Она стиснула зубы, заметалась, ногтями вонзаясь в его плечи, зубами в его губу.
- Пожалуйста! - прошептала Лера.
- Скажи, - шёпотом потребовал Глеб.
- Да… - одними губами.
- Не слышу! - в ухо.
- Да! - крикнула, услышала в ответ одобрительный лай собаки.
- Чубайс свидетель.
Вцепился в губы, руками в бёдра. Разорвал поцелуй. Вжался лбом в Лерин лоб. И протаранил почти до боли. Медленно прокатился до конца назад. Снова пропорол. Размазал собой их влагу. Вжался. Зарычал.
«Ещё так, пожалуйста!»
Это вторжение было самым важным. Самым нужным даже. Все последующие толчки просто сливались с ее вспышками пока не растворились в одной общей, влажной, горячей волне.
- Гр… Гл… Глеб, - Лера отодрала от нёба присохший язык, - я никогда не стану членом клуба таежных «прим». Я не умею готовить. Я никогда не выращу ничего, кроме плесени…
Она подняла над его грудью голову. Он уже пятнадцать минут молчал, привалившись к спинке кровати. Между пальцами тлела сигарета, глаза были прикрыты, но он не спал. И хорошо, а то Лера уже хотела устроить первый семейный скандал по поводу курения в постели.
- Зачем? - спросил заторможенно Глеб и затушил сигарету.
- Что зачем?
- Зачем выращивать плесень? - уставился на неё осоловело.
Лера теперь только поняла, почему все такого невысокого мнения о мужских когнитивных способностях сразу после коитуса.
Она хлопнула себя ладошкой по лбу и села, подтянув к подбородку край простыни.
- Глеб, я не приспособлена к жизни в местности, где я не могу получить пиццу в три ночи и узнать все важные новости из соцсетей. Ну, ладно. Готовить я научусь. Я теорию знаю. Для практики тут времени - хоть отбавляй. Стирать, слава Богу, не в проруби и то хорошо. Но здесь нужна хозяйка. У которой палка плодоносит. Я же в этом смысле - пустоцвет.
- Я ничё не понимаю, Новодворская.
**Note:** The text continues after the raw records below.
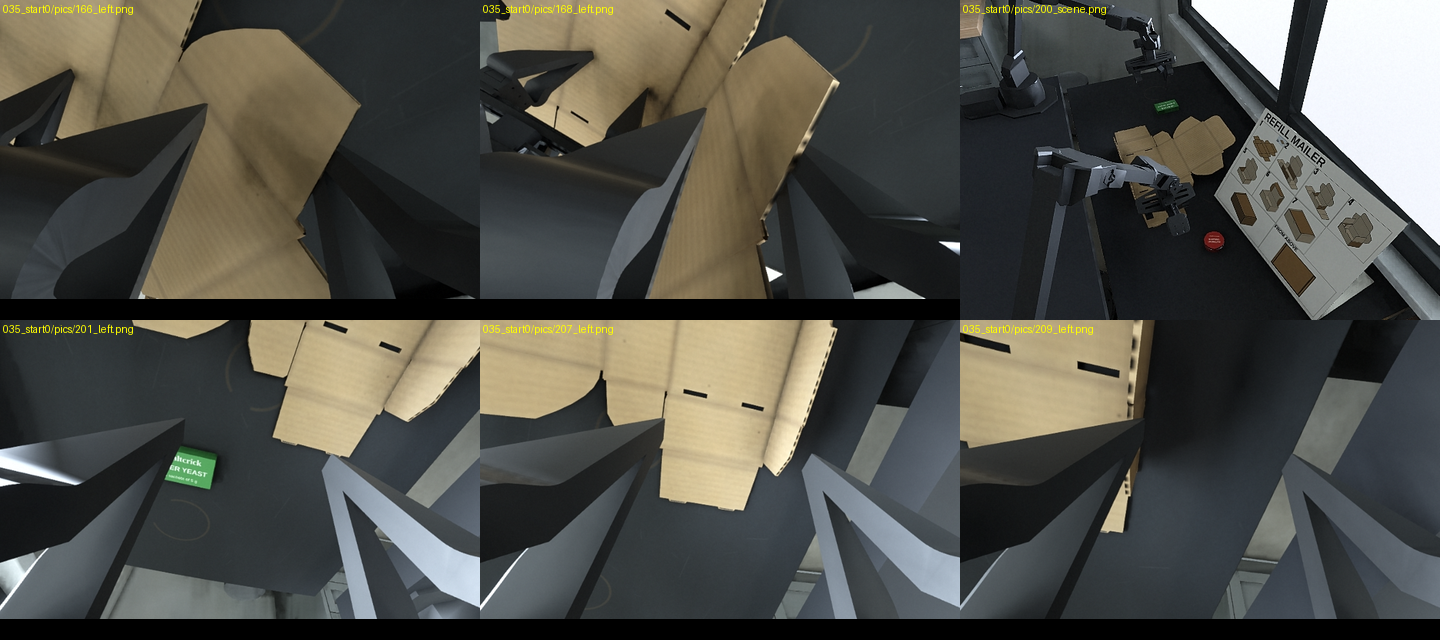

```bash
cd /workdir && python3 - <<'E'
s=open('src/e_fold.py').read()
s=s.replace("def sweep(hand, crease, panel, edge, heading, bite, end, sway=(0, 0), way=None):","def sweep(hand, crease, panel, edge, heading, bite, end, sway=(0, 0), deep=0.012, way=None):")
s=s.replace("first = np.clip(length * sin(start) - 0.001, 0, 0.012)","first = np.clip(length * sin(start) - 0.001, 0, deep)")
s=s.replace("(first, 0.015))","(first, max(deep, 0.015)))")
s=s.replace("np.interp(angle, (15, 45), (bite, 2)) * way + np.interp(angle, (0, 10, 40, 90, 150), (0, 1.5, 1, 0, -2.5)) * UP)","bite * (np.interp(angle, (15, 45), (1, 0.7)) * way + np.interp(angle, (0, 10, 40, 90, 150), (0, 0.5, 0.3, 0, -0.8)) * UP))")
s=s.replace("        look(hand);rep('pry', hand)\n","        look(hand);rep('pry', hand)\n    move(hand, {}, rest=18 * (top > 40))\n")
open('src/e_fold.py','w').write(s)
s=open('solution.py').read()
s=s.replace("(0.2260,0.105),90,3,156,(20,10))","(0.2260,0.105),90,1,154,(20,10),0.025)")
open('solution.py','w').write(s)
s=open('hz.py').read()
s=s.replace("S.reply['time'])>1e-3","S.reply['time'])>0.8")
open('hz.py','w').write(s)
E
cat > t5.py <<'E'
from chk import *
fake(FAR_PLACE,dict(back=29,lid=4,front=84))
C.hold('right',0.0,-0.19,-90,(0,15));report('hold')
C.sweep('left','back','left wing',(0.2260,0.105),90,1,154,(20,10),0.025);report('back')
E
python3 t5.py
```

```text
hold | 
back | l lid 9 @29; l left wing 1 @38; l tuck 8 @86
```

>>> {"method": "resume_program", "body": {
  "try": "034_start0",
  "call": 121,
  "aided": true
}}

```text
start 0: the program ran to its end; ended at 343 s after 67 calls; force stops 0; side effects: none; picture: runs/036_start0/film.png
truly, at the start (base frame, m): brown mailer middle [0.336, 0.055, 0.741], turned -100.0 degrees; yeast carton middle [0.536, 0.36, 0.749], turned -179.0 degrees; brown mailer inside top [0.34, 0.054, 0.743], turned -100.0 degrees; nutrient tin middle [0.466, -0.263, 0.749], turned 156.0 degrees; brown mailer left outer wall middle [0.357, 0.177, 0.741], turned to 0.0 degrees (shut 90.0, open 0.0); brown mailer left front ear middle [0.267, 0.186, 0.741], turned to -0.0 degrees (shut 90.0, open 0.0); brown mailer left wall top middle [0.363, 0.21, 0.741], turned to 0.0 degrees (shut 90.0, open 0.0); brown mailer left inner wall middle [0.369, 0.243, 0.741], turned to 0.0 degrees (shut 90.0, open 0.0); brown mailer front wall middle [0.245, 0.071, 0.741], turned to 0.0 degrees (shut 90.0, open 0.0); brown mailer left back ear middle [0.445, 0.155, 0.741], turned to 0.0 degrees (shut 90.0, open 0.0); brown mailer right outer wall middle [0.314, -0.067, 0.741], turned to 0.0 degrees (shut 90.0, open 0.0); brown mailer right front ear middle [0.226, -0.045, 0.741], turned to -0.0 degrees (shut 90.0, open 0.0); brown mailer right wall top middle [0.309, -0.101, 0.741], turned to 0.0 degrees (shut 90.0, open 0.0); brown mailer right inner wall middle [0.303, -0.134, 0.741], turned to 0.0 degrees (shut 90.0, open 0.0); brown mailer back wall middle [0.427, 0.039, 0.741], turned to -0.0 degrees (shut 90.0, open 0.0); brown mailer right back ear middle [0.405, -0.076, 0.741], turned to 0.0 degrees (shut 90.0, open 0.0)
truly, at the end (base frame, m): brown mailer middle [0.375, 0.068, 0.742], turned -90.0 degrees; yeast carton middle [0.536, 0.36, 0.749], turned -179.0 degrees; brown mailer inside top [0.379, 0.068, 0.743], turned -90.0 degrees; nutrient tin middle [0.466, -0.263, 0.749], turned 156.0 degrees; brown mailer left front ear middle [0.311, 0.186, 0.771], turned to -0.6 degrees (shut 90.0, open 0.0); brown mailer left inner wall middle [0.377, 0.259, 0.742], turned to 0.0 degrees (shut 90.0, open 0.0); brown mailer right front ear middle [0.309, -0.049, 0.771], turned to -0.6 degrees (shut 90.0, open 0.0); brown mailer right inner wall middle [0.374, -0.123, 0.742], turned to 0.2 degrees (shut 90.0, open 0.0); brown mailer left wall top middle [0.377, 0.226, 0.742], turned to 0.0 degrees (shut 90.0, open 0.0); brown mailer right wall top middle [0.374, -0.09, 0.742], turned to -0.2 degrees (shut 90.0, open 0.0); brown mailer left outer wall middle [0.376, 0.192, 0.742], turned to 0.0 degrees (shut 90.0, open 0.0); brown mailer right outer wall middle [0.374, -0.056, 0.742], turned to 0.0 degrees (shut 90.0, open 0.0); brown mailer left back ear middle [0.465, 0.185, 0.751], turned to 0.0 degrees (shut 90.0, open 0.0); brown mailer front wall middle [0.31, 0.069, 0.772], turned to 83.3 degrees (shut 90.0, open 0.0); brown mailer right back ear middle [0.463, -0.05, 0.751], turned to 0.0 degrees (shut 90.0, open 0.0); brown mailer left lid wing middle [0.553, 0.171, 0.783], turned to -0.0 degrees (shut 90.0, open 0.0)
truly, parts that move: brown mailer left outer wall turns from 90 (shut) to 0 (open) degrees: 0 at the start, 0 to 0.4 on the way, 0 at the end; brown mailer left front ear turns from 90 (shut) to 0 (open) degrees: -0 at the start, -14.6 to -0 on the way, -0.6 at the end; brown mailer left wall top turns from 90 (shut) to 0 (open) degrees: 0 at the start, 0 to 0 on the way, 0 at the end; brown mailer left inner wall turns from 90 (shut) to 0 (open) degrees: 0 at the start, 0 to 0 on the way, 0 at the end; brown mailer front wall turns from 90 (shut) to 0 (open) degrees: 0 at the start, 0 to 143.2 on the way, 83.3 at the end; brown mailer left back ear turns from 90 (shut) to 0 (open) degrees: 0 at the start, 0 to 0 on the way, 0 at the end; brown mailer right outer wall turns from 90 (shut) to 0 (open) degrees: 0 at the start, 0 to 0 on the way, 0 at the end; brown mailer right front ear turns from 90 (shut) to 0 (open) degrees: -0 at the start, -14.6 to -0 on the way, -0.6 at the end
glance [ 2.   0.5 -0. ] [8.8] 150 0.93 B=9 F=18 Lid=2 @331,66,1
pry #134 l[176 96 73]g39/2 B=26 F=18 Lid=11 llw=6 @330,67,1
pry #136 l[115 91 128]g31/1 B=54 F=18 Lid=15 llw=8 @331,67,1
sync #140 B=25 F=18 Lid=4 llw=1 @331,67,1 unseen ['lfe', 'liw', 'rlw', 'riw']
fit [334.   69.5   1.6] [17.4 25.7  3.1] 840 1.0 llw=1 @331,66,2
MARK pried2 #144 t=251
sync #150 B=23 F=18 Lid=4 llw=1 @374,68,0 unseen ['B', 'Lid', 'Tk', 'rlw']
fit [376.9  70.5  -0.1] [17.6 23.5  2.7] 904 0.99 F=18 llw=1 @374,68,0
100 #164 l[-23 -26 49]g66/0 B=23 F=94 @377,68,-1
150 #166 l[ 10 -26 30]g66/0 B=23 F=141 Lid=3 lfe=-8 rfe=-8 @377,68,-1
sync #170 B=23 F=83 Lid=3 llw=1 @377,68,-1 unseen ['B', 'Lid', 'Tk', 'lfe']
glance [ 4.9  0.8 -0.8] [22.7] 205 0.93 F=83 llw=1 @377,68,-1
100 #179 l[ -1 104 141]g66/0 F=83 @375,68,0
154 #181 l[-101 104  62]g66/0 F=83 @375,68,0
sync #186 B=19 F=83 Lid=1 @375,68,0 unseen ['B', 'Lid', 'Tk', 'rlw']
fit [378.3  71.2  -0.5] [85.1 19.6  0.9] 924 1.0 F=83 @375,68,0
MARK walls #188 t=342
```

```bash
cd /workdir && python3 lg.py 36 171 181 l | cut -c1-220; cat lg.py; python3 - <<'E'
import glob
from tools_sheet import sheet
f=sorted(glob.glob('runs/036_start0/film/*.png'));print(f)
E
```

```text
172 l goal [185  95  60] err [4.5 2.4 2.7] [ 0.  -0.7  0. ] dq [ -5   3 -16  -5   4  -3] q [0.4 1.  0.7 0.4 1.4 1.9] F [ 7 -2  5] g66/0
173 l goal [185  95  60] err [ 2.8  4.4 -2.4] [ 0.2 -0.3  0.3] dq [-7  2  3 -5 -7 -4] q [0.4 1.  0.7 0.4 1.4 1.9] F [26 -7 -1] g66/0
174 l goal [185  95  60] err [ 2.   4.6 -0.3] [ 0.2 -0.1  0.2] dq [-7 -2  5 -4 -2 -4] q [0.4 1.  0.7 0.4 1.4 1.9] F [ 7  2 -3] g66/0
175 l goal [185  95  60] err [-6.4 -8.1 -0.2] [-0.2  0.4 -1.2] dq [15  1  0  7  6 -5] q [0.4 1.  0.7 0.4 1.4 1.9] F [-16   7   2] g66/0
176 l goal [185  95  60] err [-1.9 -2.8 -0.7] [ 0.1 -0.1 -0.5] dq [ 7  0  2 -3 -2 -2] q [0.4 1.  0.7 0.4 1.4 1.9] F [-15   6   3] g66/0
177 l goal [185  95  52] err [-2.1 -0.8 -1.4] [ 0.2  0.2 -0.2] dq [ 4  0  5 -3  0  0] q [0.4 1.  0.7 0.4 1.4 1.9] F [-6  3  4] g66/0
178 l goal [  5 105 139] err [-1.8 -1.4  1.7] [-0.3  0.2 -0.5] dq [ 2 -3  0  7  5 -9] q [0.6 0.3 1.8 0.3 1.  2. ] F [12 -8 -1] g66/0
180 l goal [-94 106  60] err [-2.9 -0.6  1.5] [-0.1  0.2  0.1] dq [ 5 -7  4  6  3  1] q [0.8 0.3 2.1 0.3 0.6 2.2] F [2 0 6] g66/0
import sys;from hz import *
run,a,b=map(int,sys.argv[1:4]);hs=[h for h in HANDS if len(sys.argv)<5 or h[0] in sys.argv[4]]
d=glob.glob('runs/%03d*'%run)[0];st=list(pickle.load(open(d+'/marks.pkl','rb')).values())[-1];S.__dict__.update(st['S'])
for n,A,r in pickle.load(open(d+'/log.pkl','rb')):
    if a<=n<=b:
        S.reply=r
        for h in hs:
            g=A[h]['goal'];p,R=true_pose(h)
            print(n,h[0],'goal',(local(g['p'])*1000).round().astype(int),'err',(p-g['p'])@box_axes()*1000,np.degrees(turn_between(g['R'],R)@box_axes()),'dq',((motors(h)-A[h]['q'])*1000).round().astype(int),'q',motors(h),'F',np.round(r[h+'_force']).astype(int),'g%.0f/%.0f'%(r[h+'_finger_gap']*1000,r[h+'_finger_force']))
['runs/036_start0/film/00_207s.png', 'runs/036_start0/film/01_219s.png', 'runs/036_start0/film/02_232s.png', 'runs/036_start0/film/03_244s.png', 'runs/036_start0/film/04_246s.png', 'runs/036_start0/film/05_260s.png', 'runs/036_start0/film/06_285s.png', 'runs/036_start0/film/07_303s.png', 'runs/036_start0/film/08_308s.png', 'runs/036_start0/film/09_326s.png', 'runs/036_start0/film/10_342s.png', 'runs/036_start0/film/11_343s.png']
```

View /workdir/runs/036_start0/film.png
Какая палка, какой пустоцвет? Ты чё несёшь?
- Ты выпытал у меня согласие здесь остаться, - пояснила Лера. - Я просто предупреждаю тебя, что ты сильно во мне ошибаешься. Просто потом начнутся претензии и все такое… Глеб! Ты здесь взвоешь со мной через неделю. Я тоже, впрочем… Я хочу, чтобы ты заранее знал, с кем связываешься.